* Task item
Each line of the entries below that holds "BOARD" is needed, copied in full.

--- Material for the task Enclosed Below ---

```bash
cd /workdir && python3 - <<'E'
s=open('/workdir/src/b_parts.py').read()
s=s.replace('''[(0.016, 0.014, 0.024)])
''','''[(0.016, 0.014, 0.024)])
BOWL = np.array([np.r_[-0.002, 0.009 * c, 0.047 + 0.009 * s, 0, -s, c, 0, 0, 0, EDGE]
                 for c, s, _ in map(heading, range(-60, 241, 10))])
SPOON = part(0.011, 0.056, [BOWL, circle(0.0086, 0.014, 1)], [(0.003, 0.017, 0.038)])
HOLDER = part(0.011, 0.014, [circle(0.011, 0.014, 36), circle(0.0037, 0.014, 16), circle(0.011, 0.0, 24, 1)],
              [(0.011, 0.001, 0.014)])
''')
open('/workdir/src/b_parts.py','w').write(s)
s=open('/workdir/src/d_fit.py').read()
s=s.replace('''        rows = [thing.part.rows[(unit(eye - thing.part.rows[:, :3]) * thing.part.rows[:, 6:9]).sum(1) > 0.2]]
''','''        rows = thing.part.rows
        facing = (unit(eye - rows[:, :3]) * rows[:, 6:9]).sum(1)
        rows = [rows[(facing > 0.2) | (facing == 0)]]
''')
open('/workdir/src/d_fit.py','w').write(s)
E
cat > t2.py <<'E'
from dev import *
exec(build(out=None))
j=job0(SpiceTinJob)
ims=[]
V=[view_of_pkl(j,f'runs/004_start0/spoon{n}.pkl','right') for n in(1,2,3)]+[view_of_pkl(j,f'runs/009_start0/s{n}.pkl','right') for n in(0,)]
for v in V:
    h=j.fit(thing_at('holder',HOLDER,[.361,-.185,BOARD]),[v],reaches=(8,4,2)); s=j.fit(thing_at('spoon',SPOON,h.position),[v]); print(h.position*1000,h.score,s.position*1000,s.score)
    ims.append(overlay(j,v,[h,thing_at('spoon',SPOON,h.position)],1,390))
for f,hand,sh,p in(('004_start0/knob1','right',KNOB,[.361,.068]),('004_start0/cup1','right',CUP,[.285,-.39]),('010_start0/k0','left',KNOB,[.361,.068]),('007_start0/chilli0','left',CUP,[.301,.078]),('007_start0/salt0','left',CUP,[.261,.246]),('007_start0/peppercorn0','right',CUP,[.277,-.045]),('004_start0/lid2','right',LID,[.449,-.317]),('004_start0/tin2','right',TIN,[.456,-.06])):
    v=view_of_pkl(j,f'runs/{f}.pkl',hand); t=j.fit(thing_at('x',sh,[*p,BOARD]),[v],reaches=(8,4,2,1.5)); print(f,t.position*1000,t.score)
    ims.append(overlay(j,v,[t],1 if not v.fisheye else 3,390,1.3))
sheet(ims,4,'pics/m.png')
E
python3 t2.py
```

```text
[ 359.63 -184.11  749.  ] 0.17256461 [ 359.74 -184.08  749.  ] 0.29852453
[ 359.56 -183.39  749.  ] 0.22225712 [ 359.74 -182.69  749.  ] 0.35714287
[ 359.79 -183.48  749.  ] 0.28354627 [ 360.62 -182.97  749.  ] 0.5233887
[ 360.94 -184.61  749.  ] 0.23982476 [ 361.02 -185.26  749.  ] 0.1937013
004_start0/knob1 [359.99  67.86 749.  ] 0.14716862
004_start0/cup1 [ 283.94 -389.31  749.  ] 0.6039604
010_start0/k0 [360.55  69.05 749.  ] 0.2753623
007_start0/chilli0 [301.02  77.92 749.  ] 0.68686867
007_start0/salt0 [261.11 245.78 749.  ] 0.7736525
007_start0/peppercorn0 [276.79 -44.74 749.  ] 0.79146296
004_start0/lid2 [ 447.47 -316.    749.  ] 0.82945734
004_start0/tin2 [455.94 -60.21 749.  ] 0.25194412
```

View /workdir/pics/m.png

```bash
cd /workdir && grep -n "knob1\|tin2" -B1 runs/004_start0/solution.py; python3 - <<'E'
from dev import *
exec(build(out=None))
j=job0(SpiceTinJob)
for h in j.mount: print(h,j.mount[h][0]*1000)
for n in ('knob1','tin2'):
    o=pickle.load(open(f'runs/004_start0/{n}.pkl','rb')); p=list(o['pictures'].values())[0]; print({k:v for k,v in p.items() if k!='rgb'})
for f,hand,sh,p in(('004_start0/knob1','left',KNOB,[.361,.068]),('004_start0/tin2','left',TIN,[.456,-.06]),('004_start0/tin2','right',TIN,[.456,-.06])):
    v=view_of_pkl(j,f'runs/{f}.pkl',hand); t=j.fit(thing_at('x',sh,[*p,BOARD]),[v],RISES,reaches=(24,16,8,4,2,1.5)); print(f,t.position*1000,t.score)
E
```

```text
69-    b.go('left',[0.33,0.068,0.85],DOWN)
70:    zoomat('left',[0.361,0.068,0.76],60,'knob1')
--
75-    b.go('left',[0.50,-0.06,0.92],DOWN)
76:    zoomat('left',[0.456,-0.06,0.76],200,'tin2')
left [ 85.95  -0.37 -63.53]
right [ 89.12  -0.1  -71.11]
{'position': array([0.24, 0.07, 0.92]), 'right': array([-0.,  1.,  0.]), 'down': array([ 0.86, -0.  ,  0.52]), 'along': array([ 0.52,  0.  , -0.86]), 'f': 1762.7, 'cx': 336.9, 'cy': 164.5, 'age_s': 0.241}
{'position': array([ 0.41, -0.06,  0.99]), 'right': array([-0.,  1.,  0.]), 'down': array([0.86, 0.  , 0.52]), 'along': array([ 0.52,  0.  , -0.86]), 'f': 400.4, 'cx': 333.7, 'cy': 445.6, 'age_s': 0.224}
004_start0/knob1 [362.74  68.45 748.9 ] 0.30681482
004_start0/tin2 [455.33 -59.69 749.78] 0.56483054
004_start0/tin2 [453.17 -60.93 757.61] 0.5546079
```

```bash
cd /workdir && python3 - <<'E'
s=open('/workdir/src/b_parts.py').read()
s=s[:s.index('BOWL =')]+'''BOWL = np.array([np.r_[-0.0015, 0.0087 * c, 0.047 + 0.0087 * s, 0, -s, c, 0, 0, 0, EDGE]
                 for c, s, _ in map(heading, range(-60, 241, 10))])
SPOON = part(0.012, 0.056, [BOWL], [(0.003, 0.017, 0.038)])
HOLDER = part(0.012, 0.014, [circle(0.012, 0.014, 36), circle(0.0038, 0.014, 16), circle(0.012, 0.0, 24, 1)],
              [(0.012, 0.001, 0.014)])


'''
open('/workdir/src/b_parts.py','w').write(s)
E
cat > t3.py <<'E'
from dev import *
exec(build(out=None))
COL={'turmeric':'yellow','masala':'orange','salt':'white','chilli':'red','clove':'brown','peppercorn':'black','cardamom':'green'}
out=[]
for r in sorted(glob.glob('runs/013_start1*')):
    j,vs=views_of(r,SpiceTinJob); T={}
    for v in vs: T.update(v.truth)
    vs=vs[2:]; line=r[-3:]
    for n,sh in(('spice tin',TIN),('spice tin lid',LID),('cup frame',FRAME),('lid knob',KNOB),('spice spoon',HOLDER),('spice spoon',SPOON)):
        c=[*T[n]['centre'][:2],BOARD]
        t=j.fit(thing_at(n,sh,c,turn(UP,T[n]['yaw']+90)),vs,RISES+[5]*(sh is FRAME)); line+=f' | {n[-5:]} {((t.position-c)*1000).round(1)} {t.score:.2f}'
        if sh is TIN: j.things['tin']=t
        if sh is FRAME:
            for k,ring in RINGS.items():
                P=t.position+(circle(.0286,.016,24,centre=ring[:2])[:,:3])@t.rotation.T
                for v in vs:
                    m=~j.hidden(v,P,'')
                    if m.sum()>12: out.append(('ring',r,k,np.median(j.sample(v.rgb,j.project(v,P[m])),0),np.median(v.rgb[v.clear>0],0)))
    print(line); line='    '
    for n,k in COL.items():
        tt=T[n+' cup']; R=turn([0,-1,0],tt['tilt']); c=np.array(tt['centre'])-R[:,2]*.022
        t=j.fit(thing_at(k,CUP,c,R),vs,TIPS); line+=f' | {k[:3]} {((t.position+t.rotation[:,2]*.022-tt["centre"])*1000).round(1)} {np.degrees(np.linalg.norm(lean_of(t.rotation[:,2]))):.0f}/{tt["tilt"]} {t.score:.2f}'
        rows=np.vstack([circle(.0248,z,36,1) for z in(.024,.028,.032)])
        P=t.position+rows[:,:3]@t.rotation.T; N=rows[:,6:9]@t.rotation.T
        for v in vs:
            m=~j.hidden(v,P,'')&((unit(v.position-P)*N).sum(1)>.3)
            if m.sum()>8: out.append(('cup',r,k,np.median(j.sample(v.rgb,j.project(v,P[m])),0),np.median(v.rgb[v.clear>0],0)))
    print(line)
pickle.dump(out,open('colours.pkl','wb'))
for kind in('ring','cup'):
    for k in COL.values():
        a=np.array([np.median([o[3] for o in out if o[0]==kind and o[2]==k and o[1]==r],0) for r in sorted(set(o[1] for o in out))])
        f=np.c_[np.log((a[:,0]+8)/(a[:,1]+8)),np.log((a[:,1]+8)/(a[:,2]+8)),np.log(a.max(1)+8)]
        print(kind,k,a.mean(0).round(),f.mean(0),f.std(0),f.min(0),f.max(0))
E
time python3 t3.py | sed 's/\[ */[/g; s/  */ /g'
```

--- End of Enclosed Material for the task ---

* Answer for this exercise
    h=j.fit(thing_at('holder',HOLDER,[.361,-.185,BOARD]),[v],reaches=(8,4,2)); s=j.fit(thing_at('spoon',SPOON,h.position),[v]); print(h.position*1000,h.score,s.position*1000,s.score)
    v=view_of_pkl(j,f'runs/{f}.pkl',hand); t=j.fit(thing_at('x',sh,[*p,BOARD]),[v],reaches=(8,4,2,1.5)); print(f,t.position*1000,t.score)
    v=view_of_pkl(j,f'runs/{f}.pkl',hand); t=j.fit(thing_at('x',sh,[*p,BOARD]),[v],RISES,reaches=(24,16,8,4,2,1.5)); print(f,t.position*1000,t.score)
        c=[*T[n]['centre'][:2],BOARD]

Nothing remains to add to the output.